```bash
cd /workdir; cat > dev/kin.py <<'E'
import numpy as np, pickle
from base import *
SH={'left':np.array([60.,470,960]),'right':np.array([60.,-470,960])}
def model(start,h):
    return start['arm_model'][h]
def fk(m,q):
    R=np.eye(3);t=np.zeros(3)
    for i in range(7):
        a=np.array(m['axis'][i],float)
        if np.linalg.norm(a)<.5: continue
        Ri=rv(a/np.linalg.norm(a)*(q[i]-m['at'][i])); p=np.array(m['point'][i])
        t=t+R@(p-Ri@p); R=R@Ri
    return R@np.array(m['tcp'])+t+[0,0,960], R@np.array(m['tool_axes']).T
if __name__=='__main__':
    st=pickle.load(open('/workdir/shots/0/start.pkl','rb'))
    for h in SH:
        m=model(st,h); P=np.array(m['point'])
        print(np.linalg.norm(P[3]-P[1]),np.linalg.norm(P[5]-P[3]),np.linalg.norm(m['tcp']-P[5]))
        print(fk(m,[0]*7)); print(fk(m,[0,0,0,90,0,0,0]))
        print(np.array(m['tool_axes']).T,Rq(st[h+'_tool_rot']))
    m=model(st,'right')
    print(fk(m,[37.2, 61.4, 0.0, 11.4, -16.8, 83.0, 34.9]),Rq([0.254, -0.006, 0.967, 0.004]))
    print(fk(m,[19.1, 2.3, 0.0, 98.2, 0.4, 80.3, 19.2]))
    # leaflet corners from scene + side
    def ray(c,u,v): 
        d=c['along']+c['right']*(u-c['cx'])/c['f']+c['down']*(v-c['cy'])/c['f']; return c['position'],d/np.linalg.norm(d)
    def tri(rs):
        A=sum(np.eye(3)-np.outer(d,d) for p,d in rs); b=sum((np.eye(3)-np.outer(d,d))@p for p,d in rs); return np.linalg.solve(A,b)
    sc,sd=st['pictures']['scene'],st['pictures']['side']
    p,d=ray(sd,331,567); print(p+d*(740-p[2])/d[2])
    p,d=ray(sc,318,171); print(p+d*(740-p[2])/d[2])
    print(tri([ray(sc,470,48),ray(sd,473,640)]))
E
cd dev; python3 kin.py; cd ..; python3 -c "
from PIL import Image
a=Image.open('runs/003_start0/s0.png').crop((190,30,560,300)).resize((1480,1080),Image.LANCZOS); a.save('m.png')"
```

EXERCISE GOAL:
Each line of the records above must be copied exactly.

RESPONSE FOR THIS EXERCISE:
```bash
cd /workdir; cat > dev/kin.py <<'E'
import numpy as np, pickle
from base import *
SH={'left':np.array([60.,470,960]),'right':np.array([60.,-470,960])}
def model(start,h):
    return start['arm_model'][h]
def fk(m,q):
    R=np.eye(3);t=np.zeros(3)
    for i in range(7):
        a=np.array(m['axis'][i],float)
        if np.linalg.norm(a)<.5: continue
        Ri=rv(a/np.linalg.norm(a)*(q[i]-m['at'][i])); p=np.array(m['point'][i])
        t=t+R@(p-Ri@p); R=R@Ri
    return R@np.array(m['tcp'])+t+[0,0,960], R@np.array(m['tool_axes']).T
if __name__=='__main__':
    st=pickle.load(open('/workdir/shots/0/start.pkl','rb'))
    for h in SH:
        m=model(st,h); P=np.array(m['point'])
        print(np.linalg.norm(P[3]-P[1]),np.linalg.norm(P[5]-P[3]),np.linalg.norm(m['tcp']-P[5]))
        print(fk(m,[0]*7)); print(fk(m,[0,0,0,90,0,0,0]))
        print(np.array(m['tool_axes']).T,Rq(st[h+'_tool_rot']))
    m=model(st,'right')
    print(fk(m,[37.2, 61.4, 0.0, 11.4, -16.8, 83.0, 34.9]),Rq([0.254, -0.006, 0.967, 0.004]))
    print(fk(m,[19.1, 2.3, 0.0, 98.2, 0.4, 80.3, 19.2]))
    # leaflet corners from scene + side
    def ray(c,u,v): 
        d=c['along']+c['right']*(u-c['cx'])/c['f']+c['down']*(v-c['cy'])/c['f']; return c['position'],d/np.linalg.norm(d)
    def tri(rs):
        A=sum(np.eye(3)-np.outer(d,d) for p,d in rs); b=sum((np.eye(3)-np.outer(d,d))@p for p,d in rs); return np.linalg.solve(A,b)
    sc,sd=st['pictures']['scene'],st['pictures']['side']
    p,d=ray(sd,331,567); print(p+d*(740-p[2])/d[2])
    p,d=ray(sc,318,171); print(p+d*(740-p[2])/d[2])
    print(tri([ray(sc,470,48),ray(sd,473,640)]))
E
cd dev; python3 kin.py; cd ..; python3 -c "
from PIL import Image
a=Image.open('runs/003_start0/s0.png').crop((190,30,560,300)).resize((1480,1080),Image.LANCZOS); a.save('m.png')"
```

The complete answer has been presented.